Overview of the problem:
Urbanisation, dispossession and in-migration can heighten existing inequalities in and around SEZs. Faced with uncertain outcomes, those with higher social and economic status are better able to respond to such changes. For example, those who can prove ownership of land before SEZ construction – usually those of higher social standing within their communities – are in a better position to receive compensation during land acquisition. Landless labourers, by contrast, are unlikely to receive any form of recompense or resettlement.
With increasing urbanisation, this pattern is exacerbated as those in possession of (or able to buy) alternative land can make use of escalating real estate prices, for example by building rooms to let to incoming migrant workers and benefiting from associated increases in housing costs. Those with capital to invest can also engage in new commercial ventures, including offering services to the growing urban population. By contrast, those who have lost all access to land, and in the worst cases received no compensation, find it hard to find alternative stable incomes.
This pattern is exacerbated in cases where infrastructure development benefits only some villages or local areas, and where industries show a preference for hiring only some groups of locals, or prefer employing migrants over locals. Landless locals find it harder to survive in the transitional economy in the absence of alternative employment opportunities. In some zones, there is a preference for hiring either women or men, or only those from a certain age group. Meanwhile, migrants are often exploited within factories and may also be subject to extortionate rent regimes in local communities. Where migrants belong to already marginalised groups, ethnicities or tribes, they are likely to have limited social power among the dominant locals, and concentrations of specific groups in certain sectors can exacerbate ethnic or other tensions.
Examples:
In the areas surrounding the Lekki Free Zone, in Nigeria’s Lagos State, economic and social inequality has increased since 2010, including between locals and in-migrants. The Yoruba ethnic group is dominant in the region, and tend to extract higher rents from non-Yorubas from other parts of the country. By contrast, it is migrants who capture most of the better-paid factory jobs in the zone, while locals who are employed there tend to work as security guards, gardeners and cleaning staff (Adunbi, 2022). Local young men, known as omo-onile (‘sons of the soil’), now disaffected and without formal occupation, have turned to extortion of funds from those buying or upgrading property in the area, or even parking their car at the roadside. Some have also targeted investors in the Lekki Free Zone (Goodburn, Knoerich, Mishra & Calabrese, 2024).

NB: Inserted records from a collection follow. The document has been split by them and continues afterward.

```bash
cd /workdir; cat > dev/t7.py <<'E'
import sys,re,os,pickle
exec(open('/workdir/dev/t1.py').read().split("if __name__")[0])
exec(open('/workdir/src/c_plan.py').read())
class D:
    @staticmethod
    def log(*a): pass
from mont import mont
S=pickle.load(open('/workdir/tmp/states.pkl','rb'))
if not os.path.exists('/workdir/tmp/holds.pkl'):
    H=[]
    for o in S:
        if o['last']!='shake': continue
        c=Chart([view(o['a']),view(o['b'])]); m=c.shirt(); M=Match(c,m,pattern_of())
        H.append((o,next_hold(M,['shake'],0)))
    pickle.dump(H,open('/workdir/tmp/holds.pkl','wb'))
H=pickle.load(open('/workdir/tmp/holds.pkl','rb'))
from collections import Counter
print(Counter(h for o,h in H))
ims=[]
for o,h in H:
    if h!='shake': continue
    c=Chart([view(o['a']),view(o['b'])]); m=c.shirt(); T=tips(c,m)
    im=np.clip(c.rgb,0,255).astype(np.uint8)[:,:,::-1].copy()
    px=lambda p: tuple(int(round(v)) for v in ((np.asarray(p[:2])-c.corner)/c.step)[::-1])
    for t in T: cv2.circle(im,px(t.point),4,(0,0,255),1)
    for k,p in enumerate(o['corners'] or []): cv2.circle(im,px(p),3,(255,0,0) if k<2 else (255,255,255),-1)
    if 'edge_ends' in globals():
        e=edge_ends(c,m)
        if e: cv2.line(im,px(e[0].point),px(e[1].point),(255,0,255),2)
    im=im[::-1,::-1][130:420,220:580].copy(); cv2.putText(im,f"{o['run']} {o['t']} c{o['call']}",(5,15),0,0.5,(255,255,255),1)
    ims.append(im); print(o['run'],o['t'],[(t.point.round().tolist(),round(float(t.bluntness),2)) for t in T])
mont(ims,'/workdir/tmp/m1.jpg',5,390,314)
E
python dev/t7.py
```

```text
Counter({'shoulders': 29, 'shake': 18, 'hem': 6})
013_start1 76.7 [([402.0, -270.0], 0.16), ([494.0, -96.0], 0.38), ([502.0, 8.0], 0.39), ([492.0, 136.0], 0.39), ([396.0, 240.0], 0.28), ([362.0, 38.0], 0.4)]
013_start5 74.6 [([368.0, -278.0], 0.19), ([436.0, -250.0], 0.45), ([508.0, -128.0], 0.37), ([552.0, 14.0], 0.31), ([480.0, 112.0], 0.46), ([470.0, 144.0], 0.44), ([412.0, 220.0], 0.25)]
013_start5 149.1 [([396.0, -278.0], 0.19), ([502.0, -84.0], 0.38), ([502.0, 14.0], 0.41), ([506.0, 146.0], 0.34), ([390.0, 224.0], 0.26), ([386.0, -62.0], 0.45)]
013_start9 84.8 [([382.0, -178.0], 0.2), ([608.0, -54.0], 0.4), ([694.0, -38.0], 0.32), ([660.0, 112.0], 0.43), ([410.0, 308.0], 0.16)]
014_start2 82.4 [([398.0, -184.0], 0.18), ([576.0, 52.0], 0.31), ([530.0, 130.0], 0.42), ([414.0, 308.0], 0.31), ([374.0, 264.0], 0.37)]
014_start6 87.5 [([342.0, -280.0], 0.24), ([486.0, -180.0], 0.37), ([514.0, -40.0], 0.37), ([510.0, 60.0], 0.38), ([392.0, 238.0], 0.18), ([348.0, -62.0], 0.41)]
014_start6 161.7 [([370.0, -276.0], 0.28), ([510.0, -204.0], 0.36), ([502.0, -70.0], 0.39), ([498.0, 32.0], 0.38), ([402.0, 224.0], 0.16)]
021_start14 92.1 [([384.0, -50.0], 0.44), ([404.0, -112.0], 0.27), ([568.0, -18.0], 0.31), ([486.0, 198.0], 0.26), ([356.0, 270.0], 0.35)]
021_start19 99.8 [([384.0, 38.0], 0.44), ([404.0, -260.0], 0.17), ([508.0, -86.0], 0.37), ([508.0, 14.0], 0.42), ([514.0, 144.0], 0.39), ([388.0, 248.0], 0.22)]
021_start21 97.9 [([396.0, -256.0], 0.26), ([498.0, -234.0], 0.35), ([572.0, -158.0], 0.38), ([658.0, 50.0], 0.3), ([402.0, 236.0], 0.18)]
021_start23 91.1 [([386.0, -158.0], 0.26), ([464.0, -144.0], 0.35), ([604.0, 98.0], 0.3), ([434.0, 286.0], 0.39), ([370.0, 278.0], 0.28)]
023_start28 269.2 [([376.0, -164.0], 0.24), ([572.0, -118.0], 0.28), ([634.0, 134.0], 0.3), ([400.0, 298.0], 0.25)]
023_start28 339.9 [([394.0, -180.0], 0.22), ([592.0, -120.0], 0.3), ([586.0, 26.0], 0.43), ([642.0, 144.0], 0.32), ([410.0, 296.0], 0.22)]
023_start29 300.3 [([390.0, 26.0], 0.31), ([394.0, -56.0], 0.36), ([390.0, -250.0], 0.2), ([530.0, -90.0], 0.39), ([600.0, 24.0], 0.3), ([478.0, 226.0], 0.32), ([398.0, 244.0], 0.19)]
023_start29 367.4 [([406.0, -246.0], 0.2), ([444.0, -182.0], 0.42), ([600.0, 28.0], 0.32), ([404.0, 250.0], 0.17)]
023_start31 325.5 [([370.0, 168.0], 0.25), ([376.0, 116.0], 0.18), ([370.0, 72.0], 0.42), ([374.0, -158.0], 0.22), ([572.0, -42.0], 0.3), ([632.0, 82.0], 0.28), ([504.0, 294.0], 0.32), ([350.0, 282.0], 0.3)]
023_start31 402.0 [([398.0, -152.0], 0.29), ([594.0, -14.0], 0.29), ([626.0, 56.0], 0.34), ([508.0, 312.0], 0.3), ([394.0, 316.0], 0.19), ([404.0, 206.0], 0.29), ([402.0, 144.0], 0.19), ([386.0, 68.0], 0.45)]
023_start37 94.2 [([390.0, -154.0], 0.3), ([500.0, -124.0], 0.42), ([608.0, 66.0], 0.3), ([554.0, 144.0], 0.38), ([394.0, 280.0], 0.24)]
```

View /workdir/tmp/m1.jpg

Although few locals have found formal sector employment in the Lekki Free Zone, more have benefited economically from the broader development of the local area. An influx of migrant workers has provided rental opportunities to local communities, with wealthier omo-onile constructing ‘face-me-face-you’ blocks of rooms to let, and the villages nearest the zone have seen an increase in market stalls, street vending and small enterprises. Population increase has thus led to commercial development in the area, benefiting those locals who could afford to construct rooms or engage in small businesses. Those without the capital to invest in construction or entrepreneurship have not experienced the same benefits, leading to complaints of increased inequality (Goodburn, Knoerich, Mishra & Calabrese, 2024).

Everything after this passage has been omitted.